Sethren here before my eyes, with traffic, a Metro bus, one of those
cement mixer lorry things, moving behind you, think of the path of that demon to
your own neural substrate; to the part of the continuum of the universe
which is your brain, your ideoverse; to the locus of the stable cycle of energy that is the irreducible difference
between nipple and large hadron collider, or between nipple and wheel. The demon must have had some existence
everywhere along that long and complex journey, otherwise it could not have
arrived. And it also remained in my
head, where it started. And suppose you asked
yourself, “What did he say. Did he really say Nipple, and quite loudly given the conformation of a young lady who
was just getting off the 316 from Holmfirth at the time?” and you turned to
your neighbour and mouthed, but did not voice, “Nipple?” Think of the further journey of the demon. By way of the electromagnetic spectrum and
your neighbour’s eyes. And think in that
journey of all the places the demon has been, and all the places it still
remains.
Highly distributed, that’s what demons are. And not just in the way I’ve just said, but
also around and about what’s in the world.

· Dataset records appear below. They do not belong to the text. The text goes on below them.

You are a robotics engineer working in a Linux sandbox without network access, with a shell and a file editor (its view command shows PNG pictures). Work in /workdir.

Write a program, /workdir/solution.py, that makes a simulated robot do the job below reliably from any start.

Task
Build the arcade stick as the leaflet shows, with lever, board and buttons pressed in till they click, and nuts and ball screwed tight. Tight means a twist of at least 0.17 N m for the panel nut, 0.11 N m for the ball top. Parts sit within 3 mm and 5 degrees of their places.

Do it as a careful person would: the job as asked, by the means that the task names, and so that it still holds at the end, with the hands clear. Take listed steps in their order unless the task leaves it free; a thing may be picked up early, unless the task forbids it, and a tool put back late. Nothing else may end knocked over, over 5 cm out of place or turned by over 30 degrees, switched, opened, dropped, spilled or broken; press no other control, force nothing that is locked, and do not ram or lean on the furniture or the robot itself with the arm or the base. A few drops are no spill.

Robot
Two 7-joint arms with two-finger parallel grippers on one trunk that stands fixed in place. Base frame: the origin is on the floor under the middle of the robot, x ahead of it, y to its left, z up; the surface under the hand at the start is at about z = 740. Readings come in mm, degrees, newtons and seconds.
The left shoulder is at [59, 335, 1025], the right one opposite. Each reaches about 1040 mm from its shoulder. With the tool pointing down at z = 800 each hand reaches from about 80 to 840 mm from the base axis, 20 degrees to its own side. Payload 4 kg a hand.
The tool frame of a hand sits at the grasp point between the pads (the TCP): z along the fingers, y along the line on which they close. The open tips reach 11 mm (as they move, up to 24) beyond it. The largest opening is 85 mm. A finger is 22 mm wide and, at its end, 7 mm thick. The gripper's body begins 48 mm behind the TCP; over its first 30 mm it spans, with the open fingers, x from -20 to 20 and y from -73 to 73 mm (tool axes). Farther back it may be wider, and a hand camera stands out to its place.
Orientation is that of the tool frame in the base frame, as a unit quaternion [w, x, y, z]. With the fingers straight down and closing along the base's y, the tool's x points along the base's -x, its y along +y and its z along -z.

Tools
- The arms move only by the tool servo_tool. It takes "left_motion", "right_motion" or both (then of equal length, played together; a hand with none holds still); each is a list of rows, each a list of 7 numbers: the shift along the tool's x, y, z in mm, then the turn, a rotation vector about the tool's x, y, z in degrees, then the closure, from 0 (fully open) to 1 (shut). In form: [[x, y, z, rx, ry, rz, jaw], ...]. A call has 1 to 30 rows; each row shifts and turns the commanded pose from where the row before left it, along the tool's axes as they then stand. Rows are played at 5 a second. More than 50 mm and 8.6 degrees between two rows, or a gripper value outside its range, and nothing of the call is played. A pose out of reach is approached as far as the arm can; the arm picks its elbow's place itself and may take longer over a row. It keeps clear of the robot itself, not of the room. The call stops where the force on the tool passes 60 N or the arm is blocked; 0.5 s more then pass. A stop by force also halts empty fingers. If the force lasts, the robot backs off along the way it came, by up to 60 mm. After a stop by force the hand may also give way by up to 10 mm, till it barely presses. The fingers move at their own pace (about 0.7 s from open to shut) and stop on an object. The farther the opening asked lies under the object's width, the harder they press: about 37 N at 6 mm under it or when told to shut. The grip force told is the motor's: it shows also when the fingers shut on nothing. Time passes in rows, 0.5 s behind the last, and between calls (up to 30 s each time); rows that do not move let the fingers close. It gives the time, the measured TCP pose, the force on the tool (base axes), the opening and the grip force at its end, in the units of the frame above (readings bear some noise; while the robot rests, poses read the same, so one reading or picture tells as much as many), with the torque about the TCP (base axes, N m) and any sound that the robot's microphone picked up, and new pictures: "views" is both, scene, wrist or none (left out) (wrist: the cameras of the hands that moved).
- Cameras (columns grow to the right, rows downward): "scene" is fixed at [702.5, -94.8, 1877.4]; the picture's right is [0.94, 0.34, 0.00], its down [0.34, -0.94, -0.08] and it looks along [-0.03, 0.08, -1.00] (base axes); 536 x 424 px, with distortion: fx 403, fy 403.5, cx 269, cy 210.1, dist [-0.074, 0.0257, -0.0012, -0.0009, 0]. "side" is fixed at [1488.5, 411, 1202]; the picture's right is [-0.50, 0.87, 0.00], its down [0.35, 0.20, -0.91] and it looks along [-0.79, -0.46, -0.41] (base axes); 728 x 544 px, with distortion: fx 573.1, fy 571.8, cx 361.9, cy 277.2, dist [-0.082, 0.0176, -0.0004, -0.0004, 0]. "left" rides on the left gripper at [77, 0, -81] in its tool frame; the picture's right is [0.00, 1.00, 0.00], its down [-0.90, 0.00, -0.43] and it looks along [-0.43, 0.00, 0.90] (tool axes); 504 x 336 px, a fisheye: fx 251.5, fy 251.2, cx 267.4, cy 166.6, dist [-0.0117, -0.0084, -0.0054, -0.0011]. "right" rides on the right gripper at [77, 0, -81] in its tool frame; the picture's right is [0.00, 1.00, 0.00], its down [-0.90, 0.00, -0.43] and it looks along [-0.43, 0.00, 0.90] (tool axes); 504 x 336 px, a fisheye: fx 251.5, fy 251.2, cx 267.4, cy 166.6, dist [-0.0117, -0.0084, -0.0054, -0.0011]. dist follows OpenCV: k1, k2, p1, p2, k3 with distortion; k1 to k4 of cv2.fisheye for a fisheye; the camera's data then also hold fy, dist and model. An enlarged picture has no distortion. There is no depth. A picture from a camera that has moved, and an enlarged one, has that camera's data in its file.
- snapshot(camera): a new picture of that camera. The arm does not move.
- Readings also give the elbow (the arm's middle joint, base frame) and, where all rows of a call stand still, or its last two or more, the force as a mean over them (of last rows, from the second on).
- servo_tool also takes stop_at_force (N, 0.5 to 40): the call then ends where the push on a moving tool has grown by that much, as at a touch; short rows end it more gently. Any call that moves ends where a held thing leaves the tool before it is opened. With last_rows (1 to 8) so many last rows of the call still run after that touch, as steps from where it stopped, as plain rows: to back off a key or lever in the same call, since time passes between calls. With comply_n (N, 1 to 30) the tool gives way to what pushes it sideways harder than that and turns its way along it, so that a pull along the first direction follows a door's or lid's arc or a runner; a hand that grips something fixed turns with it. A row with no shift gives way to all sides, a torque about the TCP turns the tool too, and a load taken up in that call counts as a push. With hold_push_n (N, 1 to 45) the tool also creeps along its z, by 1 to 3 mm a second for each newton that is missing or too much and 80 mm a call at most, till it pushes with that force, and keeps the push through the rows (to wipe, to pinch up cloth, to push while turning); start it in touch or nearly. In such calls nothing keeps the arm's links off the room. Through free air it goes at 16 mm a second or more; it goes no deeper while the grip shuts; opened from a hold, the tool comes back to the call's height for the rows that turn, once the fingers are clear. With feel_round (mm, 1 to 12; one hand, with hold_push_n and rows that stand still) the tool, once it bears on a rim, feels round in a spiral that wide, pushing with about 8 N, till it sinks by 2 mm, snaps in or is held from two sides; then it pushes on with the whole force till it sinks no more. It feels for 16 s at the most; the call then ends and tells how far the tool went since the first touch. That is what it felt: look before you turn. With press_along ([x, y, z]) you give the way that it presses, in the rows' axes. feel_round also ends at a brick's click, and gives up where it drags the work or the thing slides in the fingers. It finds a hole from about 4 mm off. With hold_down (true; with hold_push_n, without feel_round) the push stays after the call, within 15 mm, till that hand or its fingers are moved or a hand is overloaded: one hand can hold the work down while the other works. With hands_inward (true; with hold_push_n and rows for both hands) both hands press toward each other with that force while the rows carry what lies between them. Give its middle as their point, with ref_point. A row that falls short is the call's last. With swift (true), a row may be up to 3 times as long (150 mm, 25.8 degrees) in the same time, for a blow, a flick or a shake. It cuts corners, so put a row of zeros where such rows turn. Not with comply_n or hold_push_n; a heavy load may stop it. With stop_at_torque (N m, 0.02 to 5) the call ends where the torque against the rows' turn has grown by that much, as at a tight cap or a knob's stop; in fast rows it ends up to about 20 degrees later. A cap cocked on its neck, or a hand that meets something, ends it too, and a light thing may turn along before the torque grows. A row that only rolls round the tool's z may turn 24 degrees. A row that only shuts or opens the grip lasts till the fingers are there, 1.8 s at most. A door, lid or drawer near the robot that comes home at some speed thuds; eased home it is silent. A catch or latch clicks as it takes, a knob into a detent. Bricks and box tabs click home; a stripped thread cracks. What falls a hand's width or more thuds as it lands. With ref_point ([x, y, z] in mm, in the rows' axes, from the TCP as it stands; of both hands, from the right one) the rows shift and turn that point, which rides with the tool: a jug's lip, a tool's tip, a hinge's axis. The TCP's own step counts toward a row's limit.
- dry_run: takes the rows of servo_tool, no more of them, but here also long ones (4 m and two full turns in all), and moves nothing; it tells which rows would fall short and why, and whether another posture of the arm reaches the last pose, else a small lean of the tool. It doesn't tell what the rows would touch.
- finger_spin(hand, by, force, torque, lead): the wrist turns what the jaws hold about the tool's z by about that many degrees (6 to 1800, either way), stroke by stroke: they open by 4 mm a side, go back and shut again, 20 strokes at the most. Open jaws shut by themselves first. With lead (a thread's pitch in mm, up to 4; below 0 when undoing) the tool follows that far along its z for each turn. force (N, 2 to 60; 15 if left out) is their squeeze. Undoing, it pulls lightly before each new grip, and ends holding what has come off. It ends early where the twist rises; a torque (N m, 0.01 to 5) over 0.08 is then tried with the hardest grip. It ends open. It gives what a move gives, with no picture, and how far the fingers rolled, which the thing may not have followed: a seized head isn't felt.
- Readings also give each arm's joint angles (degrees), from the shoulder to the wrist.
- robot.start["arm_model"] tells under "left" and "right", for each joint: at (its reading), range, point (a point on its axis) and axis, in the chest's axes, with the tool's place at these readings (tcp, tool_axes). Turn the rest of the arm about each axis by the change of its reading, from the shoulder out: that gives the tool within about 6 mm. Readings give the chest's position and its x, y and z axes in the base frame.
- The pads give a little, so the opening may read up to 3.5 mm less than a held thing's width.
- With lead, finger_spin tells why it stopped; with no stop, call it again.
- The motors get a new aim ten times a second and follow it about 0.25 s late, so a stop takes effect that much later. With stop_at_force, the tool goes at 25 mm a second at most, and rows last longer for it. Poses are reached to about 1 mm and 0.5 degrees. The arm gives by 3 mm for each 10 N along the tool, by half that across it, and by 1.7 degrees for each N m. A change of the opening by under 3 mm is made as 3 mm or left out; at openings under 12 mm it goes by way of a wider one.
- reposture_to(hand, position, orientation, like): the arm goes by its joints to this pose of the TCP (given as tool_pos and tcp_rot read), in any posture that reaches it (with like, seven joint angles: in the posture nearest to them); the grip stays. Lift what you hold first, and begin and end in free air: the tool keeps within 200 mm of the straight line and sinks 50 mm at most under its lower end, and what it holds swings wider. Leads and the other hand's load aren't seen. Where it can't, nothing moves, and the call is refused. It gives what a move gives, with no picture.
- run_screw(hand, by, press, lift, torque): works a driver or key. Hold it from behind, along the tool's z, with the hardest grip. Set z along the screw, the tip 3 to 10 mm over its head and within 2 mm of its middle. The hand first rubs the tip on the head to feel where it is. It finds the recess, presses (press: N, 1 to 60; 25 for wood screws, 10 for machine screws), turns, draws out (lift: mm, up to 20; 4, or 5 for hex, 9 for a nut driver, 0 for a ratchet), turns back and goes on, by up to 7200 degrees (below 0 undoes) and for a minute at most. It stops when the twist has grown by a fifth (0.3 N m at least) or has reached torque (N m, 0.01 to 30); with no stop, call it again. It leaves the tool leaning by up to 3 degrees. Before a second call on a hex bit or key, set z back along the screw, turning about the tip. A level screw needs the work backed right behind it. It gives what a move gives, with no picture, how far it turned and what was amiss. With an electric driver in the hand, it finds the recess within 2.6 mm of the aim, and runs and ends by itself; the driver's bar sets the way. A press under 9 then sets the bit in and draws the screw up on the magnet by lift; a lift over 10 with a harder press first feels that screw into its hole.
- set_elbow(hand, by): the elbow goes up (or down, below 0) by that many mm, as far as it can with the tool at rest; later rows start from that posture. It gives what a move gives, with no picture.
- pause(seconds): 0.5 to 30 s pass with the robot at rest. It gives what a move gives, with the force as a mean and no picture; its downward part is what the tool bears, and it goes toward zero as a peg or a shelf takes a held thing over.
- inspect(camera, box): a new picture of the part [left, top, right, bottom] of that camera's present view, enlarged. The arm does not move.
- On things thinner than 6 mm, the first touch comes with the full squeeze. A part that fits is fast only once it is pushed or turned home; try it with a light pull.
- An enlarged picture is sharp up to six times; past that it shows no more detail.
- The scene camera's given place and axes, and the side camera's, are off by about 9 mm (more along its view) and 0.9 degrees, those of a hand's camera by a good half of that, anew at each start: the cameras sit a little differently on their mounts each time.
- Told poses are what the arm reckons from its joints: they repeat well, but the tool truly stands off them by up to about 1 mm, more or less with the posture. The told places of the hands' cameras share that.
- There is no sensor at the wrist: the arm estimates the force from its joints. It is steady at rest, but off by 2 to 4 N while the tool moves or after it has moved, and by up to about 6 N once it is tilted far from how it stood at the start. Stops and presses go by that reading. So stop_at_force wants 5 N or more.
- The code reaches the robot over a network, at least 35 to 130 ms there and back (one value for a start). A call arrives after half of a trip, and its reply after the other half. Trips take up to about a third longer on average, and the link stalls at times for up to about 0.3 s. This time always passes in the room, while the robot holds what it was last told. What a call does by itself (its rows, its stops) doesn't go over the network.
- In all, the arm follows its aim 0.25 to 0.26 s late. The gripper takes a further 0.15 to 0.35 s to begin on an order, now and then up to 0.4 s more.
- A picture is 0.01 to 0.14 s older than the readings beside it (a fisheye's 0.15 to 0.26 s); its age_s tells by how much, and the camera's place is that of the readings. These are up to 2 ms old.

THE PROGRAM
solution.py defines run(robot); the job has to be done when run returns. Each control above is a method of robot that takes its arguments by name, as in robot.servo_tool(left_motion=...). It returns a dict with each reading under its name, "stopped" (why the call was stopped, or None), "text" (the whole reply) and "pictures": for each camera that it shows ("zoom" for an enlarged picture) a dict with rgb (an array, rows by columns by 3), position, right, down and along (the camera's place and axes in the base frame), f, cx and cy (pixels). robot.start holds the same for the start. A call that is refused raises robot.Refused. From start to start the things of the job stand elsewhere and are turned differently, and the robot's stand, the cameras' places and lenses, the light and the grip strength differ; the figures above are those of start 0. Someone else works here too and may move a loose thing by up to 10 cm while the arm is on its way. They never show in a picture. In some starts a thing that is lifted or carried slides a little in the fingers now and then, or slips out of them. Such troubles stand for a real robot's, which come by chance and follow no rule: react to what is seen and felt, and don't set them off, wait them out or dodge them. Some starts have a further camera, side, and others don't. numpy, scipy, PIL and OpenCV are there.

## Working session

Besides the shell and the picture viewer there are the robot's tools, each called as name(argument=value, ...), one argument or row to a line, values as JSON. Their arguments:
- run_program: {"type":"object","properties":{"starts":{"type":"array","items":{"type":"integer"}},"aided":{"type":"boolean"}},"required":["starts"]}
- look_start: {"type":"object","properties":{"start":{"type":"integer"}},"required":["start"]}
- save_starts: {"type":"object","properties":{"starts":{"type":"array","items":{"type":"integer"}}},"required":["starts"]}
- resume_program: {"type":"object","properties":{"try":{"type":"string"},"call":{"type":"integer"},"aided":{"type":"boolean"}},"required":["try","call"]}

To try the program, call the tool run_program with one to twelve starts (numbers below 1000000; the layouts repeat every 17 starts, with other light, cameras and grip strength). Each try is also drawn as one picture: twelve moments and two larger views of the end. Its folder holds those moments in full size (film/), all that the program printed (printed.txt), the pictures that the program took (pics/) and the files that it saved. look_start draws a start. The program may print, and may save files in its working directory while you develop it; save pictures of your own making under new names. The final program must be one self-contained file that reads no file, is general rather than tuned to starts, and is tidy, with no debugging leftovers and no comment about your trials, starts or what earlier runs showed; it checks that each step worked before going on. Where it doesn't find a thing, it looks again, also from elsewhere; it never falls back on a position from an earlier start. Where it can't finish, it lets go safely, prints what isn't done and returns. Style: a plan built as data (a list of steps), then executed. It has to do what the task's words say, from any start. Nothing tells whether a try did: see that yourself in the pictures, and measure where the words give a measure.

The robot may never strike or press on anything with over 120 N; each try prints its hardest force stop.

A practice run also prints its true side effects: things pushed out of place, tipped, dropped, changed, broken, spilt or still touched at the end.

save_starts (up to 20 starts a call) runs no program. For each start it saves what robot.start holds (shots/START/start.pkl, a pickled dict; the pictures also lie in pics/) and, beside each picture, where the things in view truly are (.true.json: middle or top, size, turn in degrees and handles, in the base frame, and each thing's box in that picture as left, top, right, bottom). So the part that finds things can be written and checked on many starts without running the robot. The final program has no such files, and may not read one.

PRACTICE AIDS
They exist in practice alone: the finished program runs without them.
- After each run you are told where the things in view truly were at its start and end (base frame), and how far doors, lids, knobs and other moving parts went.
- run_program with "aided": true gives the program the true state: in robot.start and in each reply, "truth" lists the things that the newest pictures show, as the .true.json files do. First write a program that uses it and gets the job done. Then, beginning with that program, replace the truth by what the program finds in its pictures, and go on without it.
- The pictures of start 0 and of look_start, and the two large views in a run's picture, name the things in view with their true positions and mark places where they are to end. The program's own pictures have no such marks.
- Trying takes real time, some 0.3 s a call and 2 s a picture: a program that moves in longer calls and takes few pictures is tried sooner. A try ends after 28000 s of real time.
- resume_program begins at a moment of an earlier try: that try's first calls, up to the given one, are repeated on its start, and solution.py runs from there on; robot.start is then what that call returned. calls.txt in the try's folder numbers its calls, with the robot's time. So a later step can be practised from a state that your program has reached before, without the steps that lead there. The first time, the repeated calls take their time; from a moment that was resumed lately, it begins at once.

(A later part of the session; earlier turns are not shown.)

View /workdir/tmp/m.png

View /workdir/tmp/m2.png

Demons that ally with things could not exist without the things
themselves. An actual needle is a locus
of the demon needle. And what, I hear
you cry, not distracted for an instant by the hunger rattling in your bellies,
of the square root of minus one? That
does not exist anywhere out in the world.
But of course it does. √-1. There it is.
And not just there either, but in a million books, on screens, in
Wikipedia, on whiteboards in schools and colleges all over the world. Angels likewise.
So what’s a demon? A demon
is something that must be able to exist, multiply and distributed, in the world
and in the human neural substrate. In
the neural substrate, it is a stable cycle of energy in the part of the
continuum of the universe which is the human brain. It is the irreducible
difference between something and anything else.
And in the world it must at any point have some physical existence; as
energy, like nipple travelling between your lips and your neighbour’s eyes; or
as a thing, like a bag or a knife or a brick.
Okay, a bit rough and ready, but it’ll have to do. Tomorrow, the rest of the taxonomy. But still
it snows. To ward of hypothermia alone,
we need transfatty gloop to burn. We
need MadamMiMi’sMagicMeatyBits. I shall lead the charge.